Stop emailing these subscribers ASAP! It makes you look like spam.

These are the subscribers you should stop emailing NOW.

One: They aren’t actual leads.

Two: Emailing them earns you “spam points” and causes inbox providers like Google to banish more of your sales-critical emails to spam purgatory.

TRANSCRIPT:

If someone’s on your list and they’re not opening your emails and it’s been a while, they’re just hurting your email deliverability even if it’s unintentional.

The last time that I went into my spam folder, I noticed that it was full of emails from one particular brand. Now, this is a brand that I used to buy from and whose emails I used to read, but at some point, I stopped, and I can’t remember having seen one of their emails in my actual inbox for at least I’m betting, a year or more. But they’ve still been sending me emails.

So what that tells me is that:

Google noticed that I was no longer engaging with those emails. So instead of me marking it as spam—which I don’t do; I unsubscribe if at all possible—Google decided, “Oh, this must be spam because Paige isn’t interacting with these emails,” and it was filtering their emails to my spam folder.

What this also tells me is that this company does not have a strong re-engagement strategy.

Because if they did, they would have flagged me as a lapsed subscriber already. They would have attempted to re-engage me, and if I had not reconfirmed or opened an email or clicked on something, or engaged with their emails in some way, they would have just automatically purged me from their list, right? Unsubscribed me automatically.

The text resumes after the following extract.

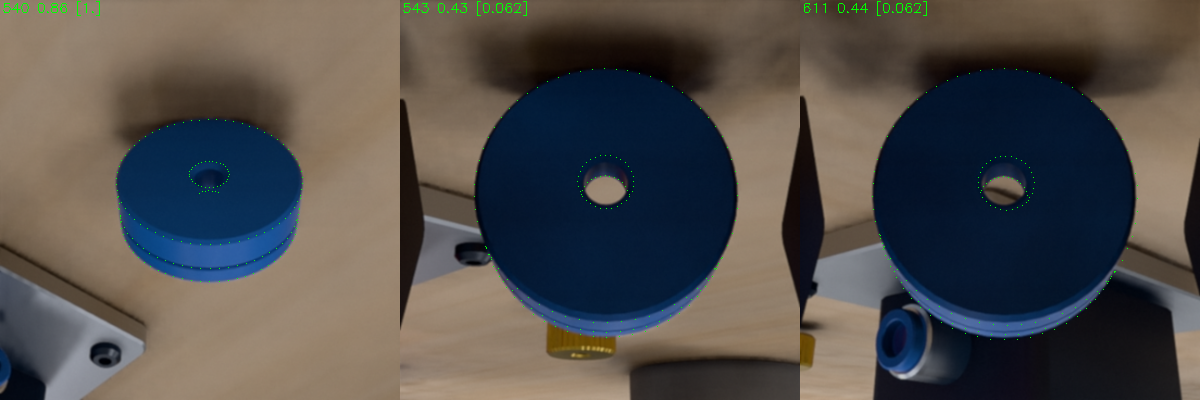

That’s what a re-engagement strategy would have looked like, and that means I would no longer be getting their emails.

So this happens a lot, and you really want to think about if this is happening to your emails. Because even though people are not deliberately marking you as spam, if they continually do not engage with your emails, then email providers like Google will notice that. And to improve the experience of those inboxes, they’ll send you to spam automatically.

And that’s a problem because, for one, that hurts your sender’s reputation.

So the more times you end up in spam, regardless of whether people report you as spam or not, then over time your sender reputation is diminished. This means you’re more likely to end up in spam for even new subscribers.

So that’s why you should care if you have subscribers who are not engaging with your emails.

Even if they’re not opening and you’re just sending emails thinking that, “Oh, maybe one day they’ll open and click and maybe buy something,” if they over time continually disengage, the more people that do that and the longer that goes on, the more it damages your deliverability in the long run to everyone.

So this is your reminder that now’s a good time, if you’ve never done this or you haven’t done it in a while, to go through your list, segment out your lapse subscribers, and send a series of re-engagement emails to figure out who still wants to get your emails, who deliberately wants to unsubscribe—let them do that easily—and who’s not paying attention, right? So, who’s not even interacting with those emails? Then you can courtesy unsubscribe them and clean up your email list so that you’re not unintentionally hurting your email deliverability.

What’s better is that after you do this initial cleaning to figure out who is engaged and who’s not engaged, you can actually put an email automation in place that will do this on autopilot.

So it will recognize when a subscriber has gone a certain amount of time without opening or clicking or whatever that criteria that you set—like, what is that minimum criteria?

For me, I determine it as opens, right? That’s the minimum criteria. You need to at least open an email.

So for me, I’ve set that as 90 days. If someone hasn’t opened an email in 90 days, then the automation is triggered to re-engage them to figure out if they still want to be here.

The goals of that campaign are to either have them reconfirm that they still want to be here, have them unsubscribe themselves, or after a certain period of time has passed and they’ve received several reminders, if they don’t either deliberately unsubscribe or reconfirm, then I will unsubscribe them as a courtesy.

Because if someone’s on your list and they’re not opening your emails and it’s been a while, and they haven’t reconfirmed and they haven’t unsubscribed, they’re just hurting your email deliverability even if it’s unintentional.

So do yourself and your brand a favor and put some re-engagement campaigns together, first so you can clean up your email list now, and then two, so you can do it on autopilot moving forward.